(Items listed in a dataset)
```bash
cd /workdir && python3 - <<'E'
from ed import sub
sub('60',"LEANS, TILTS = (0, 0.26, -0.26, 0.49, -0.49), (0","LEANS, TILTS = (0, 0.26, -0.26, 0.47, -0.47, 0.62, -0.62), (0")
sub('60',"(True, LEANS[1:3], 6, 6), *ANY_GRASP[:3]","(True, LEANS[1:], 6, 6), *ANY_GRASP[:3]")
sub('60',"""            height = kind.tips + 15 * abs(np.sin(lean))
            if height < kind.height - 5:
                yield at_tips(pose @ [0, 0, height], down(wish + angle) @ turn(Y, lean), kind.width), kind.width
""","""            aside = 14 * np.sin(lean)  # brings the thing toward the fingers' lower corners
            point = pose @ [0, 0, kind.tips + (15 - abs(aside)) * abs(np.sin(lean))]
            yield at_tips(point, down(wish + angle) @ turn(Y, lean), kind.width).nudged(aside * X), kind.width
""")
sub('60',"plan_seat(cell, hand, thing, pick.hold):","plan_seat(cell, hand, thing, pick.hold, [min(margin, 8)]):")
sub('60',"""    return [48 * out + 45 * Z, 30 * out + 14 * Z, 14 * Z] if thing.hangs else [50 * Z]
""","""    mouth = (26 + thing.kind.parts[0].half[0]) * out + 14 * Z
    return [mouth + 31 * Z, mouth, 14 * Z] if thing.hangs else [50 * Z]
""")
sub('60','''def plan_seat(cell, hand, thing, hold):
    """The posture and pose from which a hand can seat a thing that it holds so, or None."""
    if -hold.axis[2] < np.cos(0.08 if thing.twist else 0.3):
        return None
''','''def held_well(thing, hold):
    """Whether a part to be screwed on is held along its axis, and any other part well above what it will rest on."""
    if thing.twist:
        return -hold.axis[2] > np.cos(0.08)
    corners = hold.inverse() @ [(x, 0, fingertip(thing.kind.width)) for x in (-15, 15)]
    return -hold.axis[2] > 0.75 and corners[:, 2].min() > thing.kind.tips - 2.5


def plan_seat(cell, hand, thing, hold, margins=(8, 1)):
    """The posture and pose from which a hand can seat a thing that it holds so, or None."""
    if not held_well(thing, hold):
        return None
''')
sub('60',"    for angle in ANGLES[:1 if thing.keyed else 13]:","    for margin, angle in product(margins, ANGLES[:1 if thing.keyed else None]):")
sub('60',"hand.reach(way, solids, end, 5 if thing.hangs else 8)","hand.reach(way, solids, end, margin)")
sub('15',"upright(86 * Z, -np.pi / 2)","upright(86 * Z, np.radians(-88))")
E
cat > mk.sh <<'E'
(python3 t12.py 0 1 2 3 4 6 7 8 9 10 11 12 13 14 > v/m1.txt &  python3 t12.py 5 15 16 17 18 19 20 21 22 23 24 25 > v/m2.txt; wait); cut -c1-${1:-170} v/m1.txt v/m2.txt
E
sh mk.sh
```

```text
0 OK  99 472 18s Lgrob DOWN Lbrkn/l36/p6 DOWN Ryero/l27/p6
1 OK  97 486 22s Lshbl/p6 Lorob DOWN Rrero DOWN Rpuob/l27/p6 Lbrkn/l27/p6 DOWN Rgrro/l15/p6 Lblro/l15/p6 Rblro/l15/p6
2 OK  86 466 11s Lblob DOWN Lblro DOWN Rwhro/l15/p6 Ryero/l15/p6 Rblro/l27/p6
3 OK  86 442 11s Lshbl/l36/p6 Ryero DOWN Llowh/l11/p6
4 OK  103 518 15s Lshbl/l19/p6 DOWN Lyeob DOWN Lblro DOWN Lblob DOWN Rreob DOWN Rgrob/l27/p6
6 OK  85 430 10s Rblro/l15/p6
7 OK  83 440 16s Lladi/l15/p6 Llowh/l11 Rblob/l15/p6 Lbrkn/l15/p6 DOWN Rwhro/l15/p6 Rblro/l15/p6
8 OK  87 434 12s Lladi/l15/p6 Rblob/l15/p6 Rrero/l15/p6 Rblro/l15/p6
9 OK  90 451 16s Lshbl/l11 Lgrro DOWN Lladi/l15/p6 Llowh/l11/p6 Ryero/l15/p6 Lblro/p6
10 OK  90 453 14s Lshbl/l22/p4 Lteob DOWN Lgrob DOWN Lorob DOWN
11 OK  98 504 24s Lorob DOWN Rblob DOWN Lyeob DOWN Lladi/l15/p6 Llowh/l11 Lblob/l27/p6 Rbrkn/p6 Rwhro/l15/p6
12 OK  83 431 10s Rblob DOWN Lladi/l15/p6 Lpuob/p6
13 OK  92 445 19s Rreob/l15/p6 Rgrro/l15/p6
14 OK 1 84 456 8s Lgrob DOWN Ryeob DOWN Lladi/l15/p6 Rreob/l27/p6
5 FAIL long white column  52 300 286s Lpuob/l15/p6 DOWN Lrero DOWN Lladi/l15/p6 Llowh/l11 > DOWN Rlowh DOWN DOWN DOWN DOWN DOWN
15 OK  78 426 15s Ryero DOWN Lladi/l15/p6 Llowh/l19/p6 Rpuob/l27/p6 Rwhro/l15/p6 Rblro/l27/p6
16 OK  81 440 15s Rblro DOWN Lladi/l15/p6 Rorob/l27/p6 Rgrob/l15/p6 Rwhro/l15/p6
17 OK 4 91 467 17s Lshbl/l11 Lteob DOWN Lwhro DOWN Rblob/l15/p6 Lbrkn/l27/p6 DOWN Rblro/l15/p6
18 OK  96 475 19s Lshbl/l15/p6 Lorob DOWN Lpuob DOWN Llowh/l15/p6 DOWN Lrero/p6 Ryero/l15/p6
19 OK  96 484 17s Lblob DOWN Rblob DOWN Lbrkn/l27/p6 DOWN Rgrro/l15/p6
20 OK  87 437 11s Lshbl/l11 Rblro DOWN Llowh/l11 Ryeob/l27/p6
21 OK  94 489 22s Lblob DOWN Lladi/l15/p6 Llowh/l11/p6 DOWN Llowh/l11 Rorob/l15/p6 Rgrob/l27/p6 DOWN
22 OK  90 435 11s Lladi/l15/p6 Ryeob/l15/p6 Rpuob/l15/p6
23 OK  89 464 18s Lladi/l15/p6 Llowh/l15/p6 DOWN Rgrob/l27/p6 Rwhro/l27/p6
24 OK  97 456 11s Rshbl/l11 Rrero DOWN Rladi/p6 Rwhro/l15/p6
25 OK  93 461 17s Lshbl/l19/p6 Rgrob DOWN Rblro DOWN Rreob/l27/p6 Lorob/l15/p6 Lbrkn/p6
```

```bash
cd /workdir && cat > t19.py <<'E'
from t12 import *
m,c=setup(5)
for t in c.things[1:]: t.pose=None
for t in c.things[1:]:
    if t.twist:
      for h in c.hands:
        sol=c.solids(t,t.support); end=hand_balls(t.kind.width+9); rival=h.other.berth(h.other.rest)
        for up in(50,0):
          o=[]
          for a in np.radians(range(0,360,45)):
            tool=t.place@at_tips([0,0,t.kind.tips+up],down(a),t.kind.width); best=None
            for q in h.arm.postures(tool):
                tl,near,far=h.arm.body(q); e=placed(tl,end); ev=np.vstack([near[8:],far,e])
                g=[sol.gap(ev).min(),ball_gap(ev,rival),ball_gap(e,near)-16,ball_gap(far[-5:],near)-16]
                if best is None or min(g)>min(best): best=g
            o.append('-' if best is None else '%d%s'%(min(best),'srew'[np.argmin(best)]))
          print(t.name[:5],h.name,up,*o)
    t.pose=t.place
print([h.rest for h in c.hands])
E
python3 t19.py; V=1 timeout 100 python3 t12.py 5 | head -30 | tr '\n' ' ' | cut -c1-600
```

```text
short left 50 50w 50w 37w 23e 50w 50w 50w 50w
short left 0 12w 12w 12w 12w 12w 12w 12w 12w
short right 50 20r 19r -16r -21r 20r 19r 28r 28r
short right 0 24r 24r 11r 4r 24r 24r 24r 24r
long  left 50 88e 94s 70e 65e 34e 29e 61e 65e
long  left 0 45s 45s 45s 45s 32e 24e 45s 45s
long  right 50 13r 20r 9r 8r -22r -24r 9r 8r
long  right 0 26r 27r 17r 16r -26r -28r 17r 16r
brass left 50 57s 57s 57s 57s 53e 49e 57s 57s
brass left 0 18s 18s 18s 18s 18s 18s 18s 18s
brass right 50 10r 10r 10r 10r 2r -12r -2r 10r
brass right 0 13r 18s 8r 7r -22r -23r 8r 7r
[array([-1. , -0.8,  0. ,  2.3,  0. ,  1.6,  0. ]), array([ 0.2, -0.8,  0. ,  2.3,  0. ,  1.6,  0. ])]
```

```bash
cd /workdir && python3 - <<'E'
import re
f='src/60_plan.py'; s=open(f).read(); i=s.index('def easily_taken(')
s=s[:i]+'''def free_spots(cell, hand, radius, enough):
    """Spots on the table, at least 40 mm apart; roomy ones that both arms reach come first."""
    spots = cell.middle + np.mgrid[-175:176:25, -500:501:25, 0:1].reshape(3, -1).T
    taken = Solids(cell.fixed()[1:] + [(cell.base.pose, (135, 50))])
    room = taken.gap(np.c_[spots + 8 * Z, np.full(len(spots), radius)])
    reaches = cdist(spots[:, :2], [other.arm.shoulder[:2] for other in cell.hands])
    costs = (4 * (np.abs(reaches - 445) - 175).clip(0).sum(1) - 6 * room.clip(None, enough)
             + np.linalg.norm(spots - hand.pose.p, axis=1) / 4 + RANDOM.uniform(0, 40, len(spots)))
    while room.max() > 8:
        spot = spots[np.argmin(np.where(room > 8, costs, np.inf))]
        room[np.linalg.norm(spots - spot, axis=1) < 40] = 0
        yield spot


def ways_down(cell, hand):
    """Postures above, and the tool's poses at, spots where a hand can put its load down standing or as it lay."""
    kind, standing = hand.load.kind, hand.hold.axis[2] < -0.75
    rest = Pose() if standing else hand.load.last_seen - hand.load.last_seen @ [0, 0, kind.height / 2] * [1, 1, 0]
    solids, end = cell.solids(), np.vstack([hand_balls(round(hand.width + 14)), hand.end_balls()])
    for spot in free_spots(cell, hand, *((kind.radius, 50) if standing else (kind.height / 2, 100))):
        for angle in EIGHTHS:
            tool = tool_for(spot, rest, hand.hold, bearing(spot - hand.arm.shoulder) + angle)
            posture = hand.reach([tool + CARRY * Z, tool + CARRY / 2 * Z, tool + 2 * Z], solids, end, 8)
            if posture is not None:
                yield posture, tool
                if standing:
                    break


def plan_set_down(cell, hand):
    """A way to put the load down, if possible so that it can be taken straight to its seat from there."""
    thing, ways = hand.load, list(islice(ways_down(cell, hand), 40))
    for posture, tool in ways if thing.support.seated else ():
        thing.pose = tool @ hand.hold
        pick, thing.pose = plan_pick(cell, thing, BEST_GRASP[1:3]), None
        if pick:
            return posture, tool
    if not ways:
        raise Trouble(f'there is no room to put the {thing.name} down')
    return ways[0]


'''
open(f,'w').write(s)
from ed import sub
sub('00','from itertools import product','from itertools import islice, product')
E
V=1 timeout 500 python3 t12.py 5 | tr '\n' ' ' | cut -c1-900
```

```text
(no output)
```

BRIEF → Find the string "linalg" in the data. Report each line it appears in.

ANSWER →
             + np.linalg.norm(spots - hand.pose.p, axis=1) / 4 + RANDOM.uniform(0, 40, len(spots)))
        room[np.linalg.norm(spots - spot, axis=1) < 40] = 0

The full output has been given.